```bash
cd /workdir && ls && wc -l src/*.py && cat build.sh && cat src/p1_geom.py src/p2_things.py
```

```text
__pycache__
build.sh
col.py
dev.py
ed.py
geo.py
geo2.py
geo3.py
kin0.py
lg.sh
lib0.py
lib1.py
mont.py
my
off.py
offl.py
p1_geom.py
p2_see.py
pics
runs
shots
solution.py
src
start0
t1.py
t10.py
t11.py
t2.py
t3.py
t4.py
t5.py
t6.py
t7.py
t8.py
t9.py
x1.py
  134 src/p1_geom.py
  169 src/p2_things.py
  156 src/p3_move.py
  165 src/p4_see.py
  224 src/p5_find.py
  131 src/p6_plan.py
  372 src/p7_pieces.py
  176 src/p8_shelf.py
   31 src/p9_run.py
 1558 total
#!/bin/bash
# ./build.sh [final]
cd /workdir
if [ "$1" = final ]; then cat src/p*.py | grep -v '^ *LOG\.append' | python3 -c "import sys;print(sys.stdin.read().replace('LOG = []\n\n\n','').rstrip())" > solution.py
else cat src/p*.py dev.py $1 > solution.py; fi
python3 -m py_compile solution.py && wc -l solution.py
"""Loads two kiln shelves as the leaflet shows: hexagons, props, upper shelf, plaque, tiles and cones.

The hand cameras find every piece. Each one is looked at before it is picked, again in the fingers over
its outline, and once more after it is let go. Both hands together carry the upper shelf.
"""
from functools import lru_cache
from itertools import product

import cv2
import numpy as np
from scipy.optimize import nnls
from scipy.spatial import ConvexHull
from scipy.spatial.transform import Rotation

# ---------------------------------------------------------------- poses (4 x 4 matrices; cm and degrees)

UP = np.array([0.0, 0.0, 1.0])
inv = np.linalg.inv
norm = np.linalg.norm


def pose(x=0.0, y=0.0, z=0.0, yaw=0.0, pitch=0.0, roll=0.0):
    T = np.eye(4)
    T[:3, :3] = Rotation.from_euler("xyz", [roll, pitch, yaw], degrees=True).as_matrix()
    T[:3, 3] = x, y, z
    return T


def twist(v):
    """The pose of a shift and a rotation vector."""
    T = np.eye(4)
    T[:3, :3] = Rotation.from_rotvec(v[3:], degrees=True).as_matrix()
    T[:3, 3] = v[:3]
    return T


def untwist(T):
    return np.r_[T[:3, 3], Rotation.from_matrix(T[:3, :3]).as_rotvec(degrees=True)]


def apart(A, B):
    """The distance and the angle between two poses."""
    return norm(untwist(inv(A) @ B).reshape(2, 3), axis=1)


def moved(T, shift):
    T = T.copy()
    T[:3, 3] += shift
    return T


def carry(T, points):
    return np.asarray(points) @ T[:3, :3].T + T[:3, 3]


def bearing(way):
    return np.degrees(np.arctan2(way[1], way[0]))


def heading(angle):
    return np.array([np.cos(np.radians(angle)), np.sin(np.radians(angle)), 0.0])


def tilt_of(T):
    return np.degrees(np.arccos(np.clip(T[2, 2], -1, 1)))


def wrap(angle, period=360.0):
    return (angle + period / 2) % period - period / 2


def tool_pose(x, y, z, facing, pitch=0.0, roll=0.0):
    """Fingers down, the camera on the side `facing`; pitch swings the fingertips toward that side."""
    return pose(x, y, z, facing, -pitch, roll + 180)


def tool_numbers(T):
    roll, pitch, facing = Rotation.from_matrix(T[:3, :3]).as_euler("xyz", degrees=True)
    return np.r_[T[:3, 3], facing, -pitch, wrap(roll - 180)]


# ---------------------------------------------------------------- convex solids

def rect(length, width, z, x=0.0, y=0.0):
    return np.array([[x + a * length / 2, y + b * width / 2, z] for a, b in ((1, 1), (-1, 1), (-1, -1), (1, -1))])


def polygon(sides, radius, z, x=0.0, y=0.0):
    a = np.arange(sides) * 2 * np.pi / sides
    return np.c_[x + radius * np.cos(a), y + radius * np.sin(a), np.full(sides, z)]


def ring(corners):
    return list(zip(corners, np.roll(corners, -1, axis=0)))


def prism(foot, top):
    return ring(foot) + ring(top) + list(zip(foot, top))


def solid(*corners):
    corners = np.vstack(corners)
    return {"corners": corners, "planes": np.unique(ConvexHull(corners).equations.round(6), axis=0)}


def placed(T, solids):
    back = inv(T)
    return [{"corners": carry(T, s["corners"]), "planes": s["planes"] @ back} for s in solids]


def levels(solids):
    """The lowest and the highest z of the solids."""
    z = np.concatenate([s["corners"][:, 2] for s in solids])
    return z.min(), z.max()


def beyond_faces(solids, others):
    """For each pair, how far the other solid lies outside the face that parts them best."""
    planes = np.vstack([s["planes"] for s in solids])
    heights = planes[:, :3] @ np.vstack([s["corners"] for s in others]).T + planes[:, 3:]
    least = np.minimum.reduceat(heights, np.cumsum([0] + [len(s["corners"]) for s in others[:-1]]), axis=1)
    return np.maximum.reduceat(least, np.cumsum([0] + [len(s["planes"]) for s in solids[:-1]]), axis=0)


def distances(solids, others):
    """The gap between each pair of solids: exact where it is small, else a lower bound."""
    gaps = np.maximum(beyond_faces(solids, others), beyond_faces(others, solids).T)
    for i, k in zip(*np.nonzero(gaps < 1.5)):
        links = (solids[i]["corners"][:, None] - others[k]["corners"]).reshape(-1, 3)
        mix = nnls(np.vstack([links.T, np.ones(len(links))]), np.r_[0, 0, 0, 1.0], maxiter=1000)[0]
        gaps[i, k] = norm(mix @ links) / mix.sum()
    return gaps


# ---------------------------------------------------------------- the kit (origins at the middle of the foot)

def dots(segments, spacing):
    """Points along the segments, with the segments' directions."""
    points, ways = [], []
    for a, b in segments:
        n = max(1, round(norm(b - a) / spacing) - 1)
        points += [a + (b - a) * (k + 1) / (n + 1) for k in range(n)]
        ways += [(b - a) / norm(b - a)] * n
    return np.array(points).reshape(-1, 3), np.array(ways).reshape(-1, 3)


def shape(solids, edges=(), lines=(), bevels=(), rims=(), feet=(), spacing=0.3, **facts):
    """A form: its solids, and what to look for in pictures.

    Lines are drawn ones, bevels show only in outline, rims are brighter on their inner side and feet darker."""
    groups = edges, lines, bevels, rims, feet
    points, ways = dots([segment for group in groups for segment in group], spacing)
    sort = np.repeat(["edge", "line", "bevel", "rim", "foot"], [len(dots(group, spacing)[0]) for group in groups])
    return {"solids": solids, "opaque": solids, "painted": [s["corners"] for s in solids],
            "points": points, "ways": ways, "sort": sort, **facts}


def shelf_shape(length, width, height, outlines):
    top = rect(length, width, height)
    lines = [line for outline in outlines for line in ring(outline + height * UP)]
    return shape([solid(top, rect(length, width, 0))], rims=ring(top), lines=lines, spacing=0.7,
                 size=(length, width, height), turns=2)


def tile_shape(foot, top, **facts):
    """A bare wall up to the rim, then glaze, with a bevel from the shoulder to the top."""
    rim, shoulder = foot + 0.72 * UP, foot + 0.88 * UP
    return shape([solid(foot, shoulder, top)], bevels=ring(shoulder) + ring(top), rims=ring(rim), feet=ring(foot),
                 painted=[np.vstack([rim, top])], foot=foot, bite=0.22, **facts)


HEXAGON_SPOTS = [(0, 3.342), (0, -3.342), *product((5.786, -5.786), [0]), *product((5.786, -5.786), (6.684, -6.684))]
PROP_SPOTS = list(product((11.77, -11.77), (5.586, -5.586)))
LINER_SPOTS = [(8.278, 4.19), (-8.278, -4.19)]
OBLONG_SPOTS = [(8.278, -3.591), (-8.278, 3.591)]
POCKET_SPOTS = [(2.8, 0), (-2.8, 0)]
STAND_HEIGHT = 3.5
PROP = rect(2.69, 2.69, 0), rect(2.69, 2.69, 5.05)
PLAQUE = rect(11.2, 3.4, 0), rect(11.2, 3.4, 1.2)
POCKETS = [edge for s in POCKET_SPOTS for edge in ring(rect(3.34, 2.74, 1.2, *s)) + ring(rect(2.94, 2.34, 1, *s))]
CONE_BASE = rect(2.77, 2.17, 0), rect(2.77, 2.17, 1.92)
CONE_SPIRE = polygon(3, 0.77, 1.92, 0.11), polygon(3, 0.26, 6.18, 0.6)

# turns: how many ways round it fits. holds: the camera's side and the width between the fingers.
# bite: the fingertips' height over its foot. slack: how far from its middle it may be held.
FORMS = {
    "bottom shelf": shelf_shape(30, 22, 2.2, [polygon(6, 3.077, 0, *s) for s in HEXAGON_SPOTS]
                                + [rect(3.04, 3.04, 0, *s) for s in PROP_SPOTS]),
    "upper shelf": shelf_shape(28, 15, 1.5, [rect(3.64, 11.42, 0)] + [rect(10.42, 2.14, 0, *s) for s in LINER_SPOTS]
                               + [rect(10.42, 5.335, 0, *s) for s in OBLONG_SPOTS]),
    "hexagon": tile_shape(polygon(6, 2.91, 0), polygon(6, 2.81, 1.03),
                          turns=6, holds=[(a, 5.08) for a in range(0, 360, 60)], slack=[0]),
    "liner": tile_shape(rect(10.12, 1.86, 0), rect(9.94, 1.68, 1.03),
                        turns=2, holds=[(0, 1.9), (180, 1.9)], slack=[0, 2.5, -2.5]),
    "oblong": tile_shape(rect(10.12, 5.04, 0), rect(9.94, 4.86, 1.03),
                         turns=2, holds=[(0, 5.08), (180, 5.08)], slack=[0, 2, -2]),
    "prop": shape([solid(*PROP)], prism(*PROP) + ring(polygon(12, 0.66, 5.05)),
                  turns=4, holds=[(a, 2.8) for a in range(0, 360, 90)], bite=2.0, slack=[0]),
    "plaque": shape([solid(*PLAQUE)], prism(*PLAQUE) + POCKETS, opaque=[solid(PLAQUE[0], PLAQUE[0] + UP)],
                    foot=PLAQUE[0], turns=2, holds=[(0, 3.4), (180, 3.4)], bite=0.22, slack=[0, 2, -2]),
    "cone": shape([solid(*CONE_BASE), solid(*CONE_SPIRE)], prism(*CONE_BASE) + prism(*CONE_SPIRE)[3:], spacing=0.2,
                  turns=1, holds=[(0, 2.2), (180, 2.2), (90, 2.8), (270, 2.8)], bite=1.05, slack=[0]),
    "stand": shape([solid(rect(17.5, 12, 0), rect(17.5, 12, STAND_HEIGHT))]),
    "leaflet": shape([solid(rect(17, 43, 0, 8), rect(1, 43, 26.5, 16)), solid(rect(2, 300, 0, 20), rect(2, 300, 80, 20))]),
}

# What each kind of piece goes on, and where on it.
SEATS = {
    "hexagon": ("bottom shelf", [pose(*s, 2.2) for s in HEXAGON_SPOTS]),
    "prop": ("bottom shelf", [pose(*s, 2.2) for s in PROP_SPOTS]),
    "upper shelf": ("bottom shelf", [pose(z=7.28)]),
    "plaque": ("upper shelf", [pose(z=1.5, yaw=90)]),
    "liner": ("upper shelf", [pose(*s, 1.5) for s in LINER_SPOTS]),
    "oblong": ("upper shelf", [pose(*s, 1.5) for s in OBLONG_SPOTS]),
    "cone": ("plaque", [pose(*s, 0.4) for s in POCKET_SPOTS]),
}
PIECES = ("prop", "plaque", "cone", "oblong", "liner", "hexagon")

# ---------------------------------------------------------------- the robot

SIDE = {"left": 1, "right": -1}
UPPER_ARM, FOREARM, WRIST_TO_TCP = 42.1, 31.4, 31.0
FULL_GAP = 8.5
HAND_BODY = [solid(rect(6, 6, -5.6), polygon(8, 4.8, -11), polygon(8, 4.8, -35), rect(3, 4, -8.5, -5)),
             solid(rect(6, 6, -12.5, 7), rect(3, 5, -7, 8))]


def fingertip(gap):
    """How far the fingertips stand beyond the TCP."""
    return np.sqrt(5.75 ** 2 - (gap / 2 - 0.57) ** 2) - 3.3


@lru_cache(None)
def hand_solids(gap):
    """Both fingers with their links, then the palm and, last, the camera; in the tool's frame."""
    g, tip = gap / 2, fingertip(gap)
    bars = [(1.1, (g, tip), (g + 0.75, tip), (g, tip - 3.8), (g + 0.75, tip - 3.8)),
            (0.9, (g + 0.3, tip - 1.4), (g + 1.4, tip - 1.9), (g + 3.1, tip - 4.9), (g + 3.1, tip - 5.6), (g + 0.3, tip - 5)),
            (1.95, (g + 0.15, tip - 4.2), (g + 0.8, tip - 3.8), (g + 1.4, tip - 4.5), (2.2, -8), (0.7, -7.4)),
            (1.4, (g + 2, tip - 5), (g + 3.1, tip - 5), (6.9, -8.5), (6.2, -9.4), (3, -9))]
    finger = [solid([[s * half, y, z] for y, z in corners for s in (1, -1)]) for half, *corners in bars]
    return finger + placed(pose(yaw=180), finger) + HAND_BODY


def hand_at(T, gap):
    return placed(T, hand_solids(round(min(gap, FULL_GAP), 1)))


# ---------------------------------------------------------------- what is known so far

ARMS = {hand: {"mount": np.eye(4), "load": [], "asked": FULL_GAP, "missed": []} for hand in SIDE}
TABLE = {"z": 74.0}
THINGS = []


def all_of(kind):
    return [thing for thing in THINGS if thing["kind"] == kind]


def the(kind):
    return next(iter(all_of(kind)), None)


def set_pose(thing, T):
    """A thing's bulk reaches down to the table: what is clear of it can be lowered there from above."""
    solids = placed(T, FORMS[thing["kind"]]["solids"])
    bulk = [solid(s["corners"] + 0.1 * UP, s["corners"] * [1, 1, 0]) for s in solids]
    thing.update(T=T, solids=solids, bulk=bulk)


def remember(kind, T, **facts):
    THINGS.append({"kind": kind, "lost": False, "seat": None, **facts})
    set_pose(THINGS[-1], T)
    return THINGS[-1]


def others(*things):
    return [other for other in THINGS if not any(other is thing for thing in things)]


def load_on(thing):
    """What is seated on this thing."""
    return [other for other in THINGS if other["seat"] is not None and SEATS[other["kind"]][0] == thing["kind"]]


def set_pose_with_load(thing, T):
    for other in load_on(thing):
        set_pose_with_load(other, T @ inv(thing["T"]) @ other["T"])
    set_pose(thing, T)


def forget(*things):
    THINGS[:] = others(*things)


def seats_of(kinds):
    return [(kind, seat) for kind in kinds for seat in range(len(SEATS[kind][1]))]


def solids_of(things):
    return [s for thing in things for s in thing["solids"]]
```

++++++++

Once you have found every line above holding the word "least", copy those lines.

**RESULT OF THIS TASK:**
    least = np.minimum.reduceat(heights, np.cumsum([0] + [len(s["corners"]) for s in others[:-1]]), axis=1)
    return np.maximum.reduceat(least, np.cumsum([0] + [len(s["planes"]) for s in solids[:-1]]), axis=0)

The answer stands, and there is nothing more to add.